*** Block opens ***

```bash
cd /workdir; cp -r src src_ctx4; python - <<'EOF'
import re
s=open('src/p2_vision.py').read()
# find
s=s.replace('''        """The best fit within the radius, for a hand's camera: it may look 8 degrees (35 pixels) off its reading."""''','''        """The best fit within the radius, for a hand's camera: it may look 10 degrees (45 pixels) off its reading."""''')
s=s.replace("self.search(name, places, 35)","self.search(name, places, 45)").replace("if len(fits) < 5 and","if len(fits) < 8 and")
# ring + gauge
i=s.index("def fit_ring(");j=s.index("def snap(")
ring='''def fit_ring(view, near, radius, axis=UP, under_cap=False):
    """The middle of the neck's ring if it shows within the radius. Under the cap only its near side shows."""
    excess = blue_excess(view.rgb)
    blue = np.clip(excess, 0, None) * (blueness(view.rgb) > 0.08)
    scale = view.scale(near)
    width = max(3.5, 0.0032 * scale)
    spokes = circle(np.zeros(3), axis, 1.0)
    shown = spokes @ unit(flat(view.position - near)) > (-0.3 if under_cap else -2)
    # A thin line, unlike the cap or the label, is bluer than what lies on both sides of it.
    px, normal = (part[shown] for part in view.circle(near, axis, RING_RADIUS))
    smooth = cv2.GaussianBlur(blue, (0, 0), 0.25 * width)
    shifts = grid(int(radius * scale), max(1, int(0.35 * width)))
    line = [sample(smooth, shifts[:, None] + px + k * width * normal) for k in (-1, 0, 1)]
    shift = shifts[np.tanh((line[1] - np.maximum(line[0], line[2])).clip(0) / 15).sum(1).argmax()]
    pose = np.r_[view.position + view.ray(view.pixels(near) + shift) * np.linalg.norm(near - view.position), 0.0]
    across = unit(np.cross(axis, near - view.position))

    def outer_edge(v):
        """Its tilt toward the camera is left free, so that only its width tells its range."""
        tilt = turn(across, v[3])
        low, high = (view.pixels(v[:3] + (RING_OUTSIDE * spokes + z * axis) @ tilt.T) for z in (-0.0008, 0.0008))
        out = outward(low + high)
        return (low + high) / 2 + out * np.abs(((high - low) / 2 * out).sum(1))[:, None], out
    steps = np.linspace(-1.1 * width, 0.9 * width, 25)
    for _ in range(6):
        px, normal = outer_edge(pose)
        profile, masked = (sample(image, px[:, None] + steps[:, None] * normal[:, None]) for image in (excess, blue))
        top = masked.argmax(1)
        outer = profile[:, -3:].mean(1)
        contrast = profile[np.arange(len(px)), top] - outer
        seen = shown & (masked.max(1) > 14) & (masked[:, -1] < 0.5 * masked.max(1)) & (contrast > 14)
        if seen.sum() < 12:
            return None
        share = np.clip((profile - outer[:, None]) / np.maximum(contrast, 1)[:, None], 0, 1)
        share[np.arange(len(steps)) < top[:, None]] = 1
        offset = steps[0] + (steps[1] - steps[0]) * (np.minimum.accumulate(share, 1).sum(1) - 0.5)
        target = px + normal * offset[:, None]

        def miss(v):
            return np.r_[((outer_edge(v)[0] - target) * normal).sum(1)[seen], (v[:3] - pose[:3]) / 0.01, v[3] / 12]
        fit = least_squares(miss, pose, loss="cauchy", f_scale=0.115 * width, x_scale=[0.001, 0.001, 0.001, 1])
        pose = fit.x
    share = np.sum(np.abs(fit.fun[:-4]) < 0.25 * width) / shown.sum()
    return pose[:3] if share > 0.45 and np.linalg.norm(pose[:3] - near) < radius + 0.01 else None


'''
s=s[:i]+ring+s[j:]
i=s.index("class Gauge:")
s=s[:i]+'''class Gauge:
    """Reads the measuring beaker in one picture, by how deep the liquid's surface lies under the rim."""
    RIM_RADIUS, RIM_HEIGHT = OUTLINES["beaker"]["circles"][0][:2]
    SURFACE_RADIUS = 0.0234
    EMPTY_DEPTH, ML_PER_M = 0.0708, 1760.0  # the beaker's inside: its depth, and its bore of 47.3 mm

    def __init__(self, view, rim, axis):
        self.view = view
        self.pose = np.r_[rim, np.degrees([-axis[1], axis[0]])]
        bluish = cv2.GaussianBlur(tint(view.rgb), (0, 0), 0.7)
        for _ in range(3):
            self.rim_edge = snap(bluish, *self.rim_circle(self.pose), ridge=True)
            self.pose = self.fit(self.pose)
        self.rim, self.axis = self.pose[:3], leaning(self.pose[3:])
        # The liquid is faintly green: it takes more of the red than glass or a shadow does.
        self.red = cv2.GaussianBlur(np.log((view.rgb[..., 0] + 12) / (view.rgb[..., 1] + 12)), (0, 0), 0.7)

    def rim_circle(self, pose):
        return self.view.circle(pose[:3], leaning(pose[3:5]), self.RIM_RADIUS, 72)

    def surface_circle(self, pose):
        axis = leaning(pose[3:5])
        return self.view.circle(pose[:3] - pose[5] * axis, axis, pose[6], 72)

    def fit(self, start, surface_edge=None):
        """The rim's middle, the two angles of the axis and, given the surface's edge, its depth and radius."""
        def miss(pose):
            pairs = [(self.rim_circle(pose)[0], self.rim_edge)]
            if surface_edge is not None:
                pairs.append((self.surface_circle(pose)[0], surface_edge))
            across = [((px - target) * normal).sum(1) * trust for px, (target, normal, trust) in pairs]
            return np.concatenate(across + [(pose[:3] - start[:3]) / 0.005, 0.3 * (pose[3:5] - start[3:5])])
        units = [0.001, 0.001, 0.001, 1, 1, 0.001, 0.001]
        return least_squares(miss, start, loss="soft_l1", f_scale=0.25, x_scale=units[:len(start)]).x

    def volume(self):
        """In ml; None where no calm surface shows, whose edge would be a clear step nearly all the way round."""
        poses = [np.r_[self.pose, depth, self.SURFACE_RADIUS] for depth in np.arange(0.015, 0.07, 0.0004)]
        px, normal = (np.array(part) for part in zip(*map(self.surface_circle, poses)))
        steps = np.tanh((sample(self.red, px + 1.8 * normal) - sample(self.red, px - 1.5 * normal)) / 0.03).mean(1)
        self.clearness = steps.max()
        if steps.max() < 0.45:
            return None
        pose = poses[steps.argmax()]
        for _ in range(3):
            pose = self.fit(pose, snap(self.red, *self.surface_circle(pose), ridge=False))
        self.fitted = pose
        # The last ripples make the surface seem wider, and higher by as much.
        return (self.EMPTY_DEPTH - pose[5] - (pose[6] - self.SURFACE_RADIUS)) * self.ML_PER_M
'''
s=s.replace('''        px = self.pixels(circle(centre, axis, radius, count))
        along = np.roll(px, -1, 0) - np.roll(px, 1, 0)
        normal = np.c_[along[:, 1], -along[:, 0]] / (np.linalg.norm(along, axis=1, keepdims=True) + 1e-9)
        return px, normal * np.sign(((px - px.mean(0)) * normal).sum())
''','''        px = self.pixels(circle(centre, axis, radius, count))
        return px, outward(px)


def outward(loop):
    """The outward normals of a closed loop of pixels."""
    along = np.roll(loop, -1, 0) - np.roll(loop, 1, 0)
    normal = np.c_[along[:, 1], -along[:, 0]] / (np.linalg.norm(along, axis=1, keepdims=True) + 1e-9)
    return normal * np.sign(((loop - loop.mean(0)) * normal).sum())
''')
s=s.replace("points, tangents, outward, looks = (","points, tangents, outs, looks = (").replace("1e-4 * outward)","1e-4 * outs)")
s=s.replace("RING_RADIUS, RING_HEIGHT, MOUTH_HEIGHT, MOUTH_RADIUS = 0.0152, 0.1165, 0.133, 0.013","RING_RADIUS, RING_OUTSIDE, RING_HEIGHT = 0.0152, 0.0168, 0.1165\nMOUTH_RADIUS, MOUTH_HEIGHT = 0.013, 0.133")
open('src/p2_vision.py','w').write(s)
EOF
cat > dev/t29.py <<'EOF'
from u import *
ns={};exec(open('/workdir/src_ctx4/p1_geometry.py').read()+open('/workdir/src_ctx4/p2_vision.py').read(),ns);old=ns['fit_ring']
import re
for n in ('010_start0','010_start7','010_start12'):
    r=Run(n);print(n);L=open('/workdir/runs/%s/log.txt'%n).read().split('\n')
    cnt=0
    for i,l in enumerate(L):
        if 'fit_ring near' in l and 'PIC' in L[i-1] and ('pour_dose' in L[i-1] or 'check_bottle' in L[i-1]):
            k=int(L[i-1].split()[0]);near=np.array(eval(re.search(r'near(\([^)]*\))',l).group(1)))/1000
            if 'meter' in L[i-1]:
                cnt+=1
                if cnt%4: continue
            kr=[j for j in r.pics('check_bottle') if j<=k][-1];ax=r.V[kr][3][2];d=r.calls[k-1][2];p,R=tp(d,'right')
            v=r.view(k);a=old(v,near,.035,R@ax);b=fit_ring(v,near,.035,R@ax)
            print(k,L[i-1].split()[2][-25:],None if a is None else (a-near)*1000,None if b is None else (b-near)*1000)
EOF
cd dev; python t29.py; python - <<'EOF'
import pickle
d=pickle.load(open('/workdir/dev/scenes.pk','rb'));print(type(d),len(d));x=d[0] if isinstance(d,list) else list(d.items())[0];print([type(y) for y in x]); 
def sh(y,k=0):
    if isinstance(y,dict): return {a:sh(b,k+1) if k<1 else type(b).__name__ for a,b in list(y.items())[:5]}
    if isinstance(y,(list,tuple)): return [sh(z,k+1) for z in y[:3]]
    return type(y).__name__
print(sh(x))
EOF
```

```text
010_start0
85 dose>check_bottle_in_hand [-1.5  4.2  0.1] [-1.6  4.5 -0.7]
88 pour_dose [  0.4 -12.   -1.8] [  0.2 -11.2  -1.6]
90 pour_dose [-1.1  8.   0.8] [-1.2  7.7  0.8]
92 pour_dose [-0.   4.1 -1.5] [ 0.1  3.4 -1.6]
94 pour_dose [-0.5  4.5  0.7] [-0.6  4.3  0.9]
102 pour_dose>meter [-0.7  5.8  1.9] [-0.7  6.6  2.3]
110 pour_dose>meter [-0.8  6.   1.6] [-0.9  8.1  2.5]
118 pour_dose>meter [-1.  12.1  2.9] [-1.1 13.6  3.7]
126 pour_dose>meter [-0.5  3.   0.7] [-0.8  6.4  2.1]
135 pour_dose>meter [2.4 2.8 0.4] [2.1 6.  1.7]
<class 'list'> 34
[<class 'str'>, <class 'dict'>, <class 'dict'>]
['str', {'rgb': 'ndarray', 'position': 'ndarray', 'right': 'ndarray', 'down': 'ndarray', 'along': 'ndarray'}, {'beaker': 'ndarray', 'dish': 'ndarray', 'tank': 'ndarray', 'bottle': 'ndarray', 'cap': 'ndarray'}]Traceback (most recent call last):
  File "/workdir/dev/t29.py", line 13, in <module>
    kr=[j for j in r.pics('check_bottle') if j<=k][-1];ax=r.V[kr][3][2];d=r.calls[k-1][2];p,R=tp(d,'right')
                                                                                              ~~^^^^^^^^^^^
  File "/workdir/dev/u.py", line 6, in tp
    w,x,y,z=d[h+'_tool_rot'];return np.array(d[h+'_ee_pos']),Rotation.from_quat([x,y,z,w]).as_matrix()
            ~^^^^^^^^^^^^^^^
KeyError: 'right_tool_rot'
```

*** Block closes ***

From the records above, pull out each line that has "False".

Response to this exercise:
ring='''def fit_ring(view, near, radius, axis=UP, under_cap=False):
            pose = self.fit(pose, snap(self.red, *self.surface_circle(pose), ridge=False))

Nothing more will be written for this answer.